In its advice for the Seventh Carbon Budget (CB7) the Climate Change Committee advised CB7 be set at the “ambitious but deliverable” level of 535 million tonnes of carbon dioxide equivalent (MtCO2e). This level is technically credible, the Committee finds, but will require tough political decisions as the ‘low hanging fruit’ of decarbonisation have largely been achieved. Reducing emissions will become more complex, more capital-intensive and more dependent on coordinated action across infrastructure, markets and behaviour.
Chair comment
“Carbon Budget Seven is a pivotal moment in the path to cutting emissions to net zero. With the easy pickings of decarbonisation largely delivered, the measures still to come will impact our daily lives more than ever. How we travel, heat our homes and power our technology will all be affected.
“Public backing for net zero cannot be taken for granted. If CB7 is to succeed, it will be because it was affordable, convenient and attractive for the public, as well as environmentally necessary. To sustain confidence, the Government must renew its own commitment to affordability by addressing the structural imbalances that currently push up the cost of electricity.
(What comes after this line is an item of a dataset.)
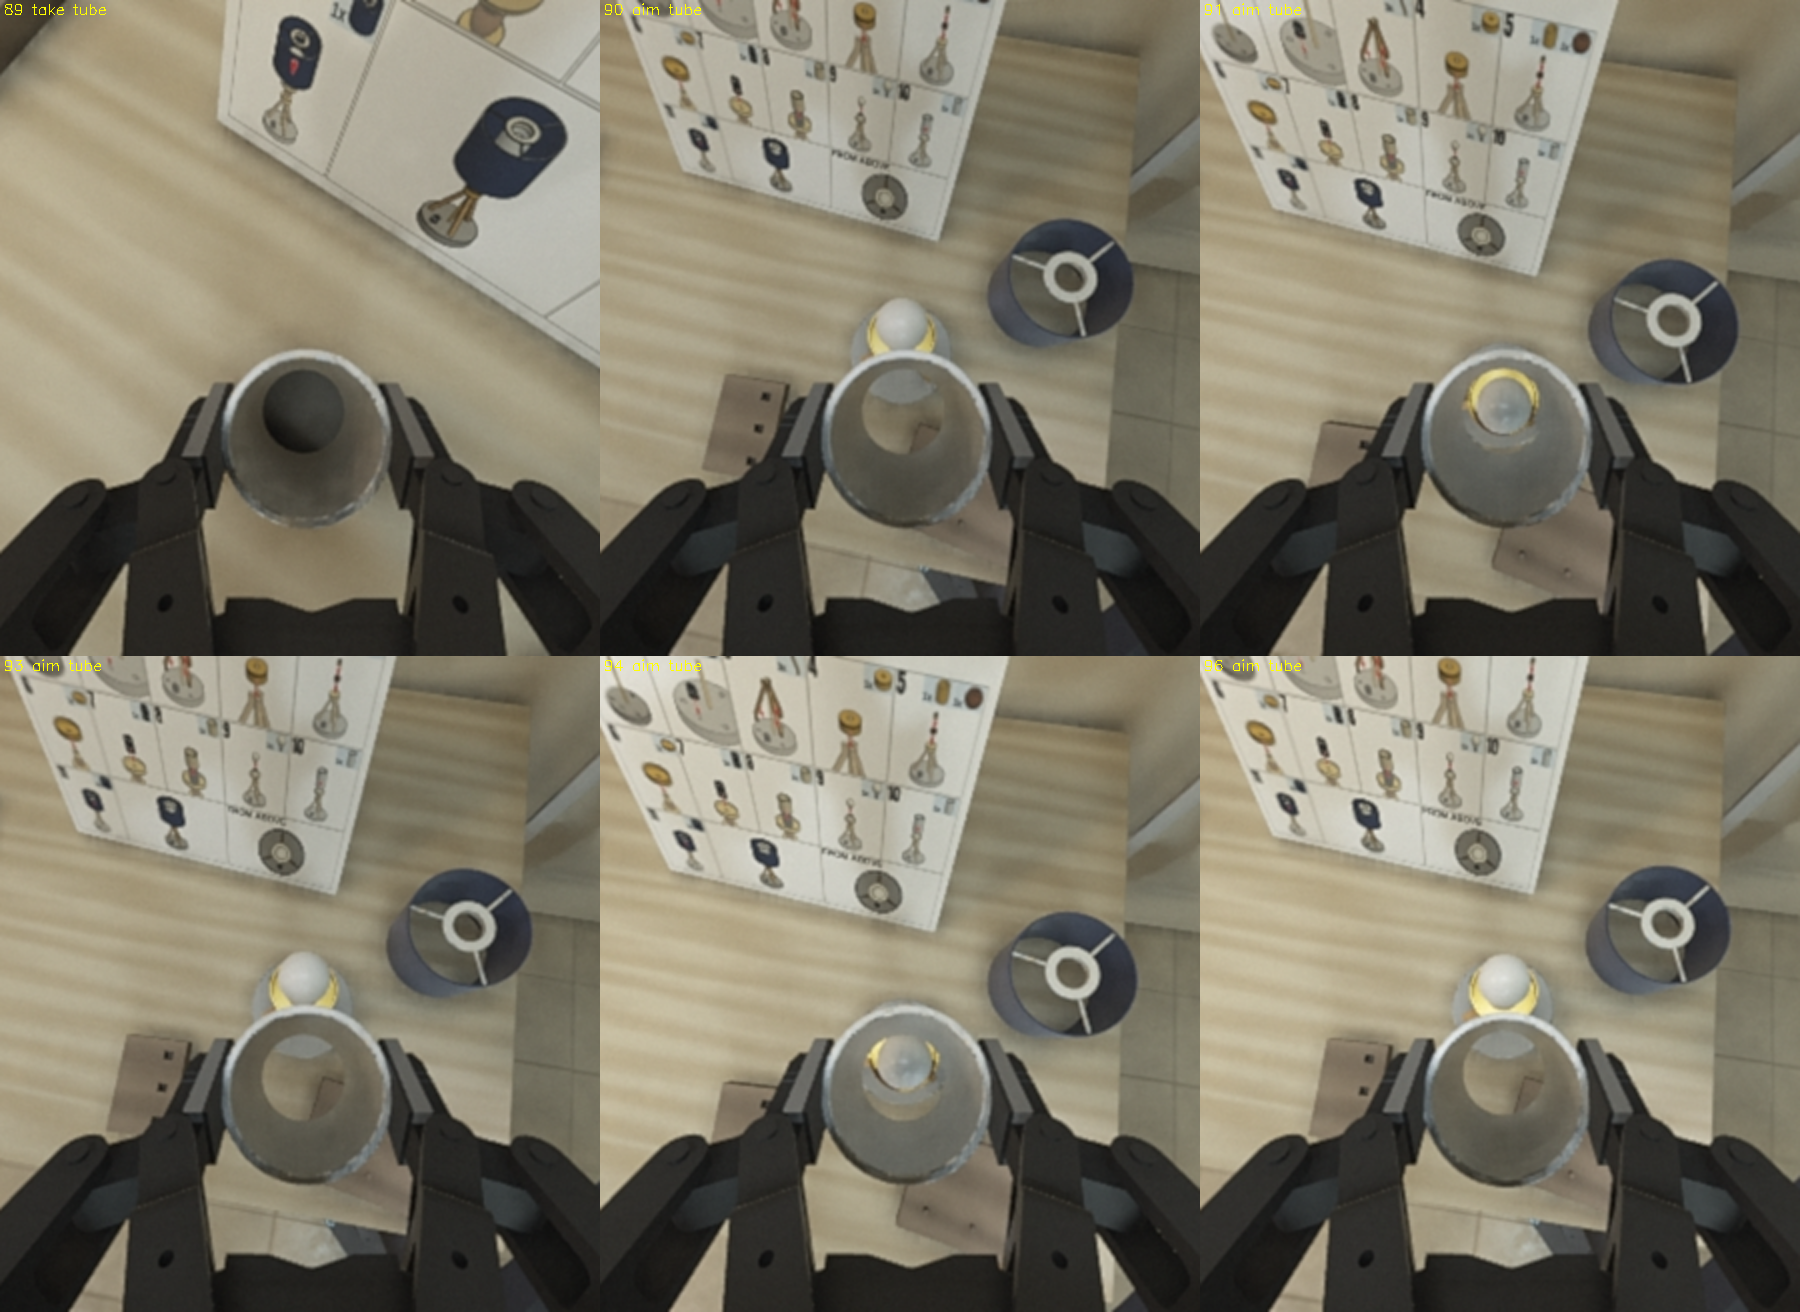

“At the same time, cross-party consensus on net zero has fractured, and different government departments appear to pull in different directions. As ordinary people increasingly feel the pinch, and decisions become more difficult, ensuring the transition is fair and just has never been more important.
“Ministers must also defend the net zero agenda explicitly and proactively, making clear how the Government as a whole is pushing towards a common goal. Cutting emissions to net zero is essential to preventing further climate change. The Prime Minister and Chancellor must make the case from the very heart of government.
“Get the Seventh Carbon Budget right, and there will be serious rewards: warmer homes, lower running costs, cleaner air and better local environments. Bringing the public with us, by prioritising fairness and making clear the positives, is essential, not an optional add-on.”